The timing argument is where Sanderson's personal experience becomes most persuasive. He acknowledges luck — "if I had been born 10 years earlier... posting lessons on a much more infant version of the internet" wouldn't have worked; "if I had started 10 years later the space would have been a lot more saturated." This isn't fatalism; it's methodological honesty about how career paths actually work.
The Influence You Have
One section that readers likely won't encounter elsewhere addresses not just following your own dreams but shaping others'. Sanderson recalls visiting Harvey Mudd and speaking to mathematician Leave Williams, who told him her story: "she hadn't thought about it very much until one distinct day in her High School Calculus class her teacher Mr. Dorman pulled her aside and said... you're really good at this you should consider majoring in math." That one comment was enough to set off a chain reaction toward a flourishing career.

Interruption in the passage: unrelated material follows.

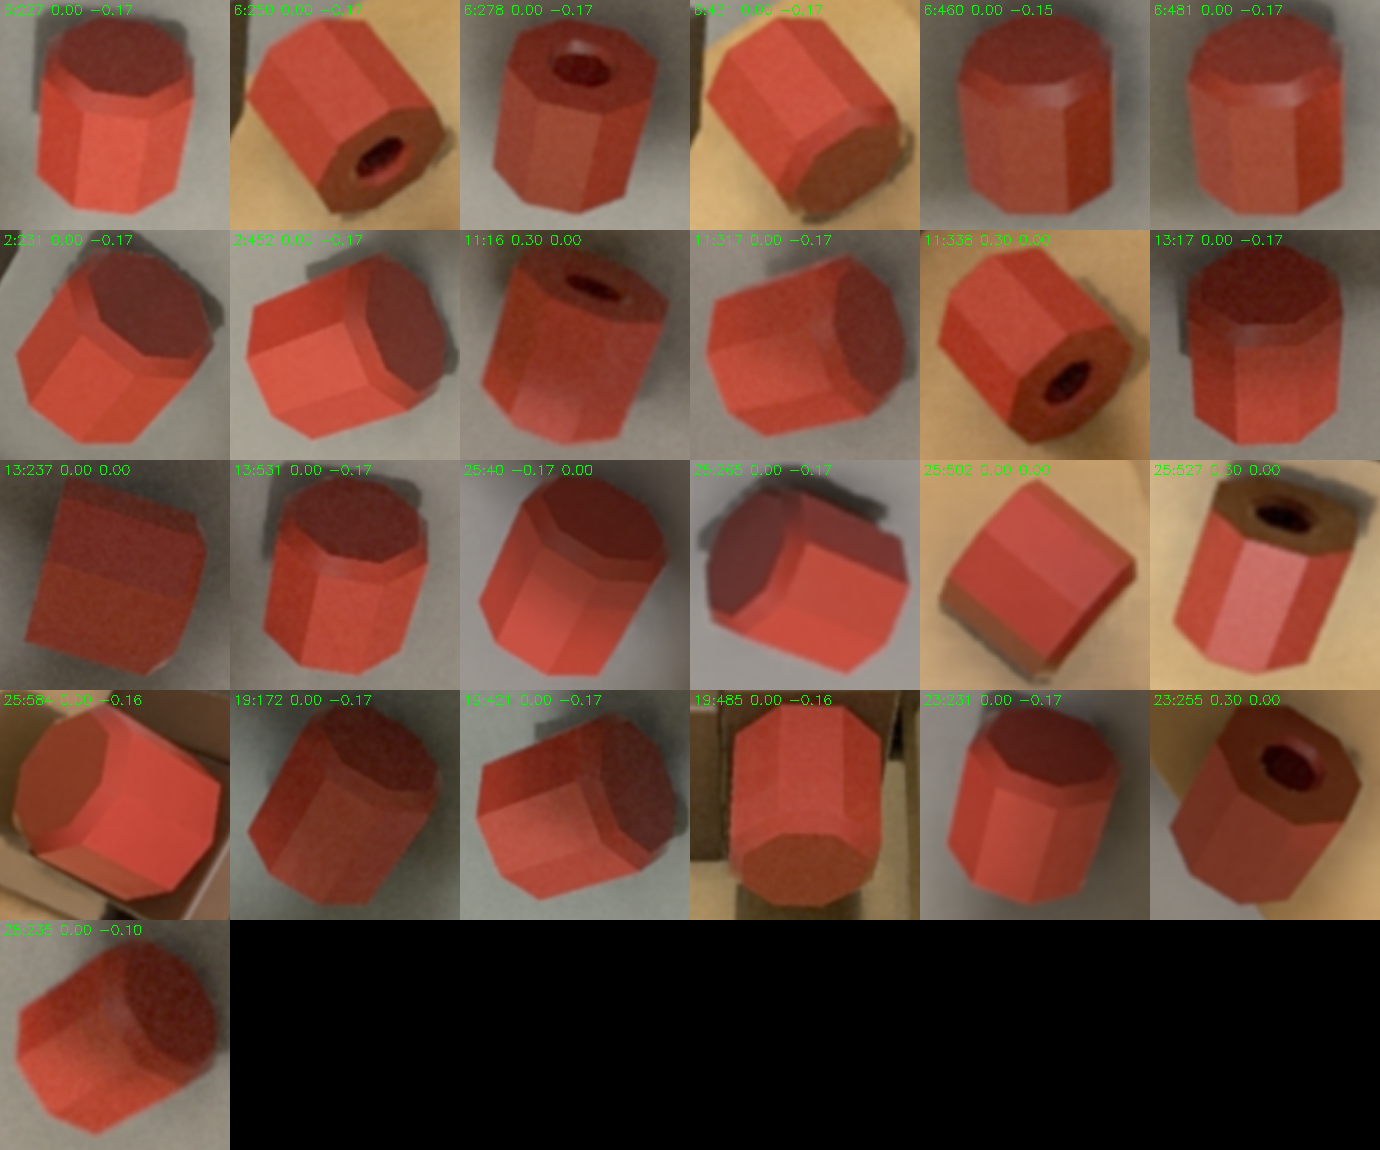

The implication is powerful: "Growing older is a process of slowly seeing the proportion of people around you who are younger than you are rise inexorably closer to 100% as this happens, you stand to have as much influence by shaping the dreams of those behind you as you do by following those of your own." This reframes the entire conversation from individual aspiration to collective responsibility.
Bottom Line
Sanderson's strongest move is his critique of survivorship bias — he's not just saying the advice is poorly calibrated; he's showing how it masks the actual mechanisms of success. His biggest vulnerability is that he leans heavily into personal anecdote, which works rhetorically but can read as self-justification rather than generalizable insight. The演讲's real value isn't in telling graduates to follow their passions — it's in forcing them to ask whether those passions serve anyone other than themselves.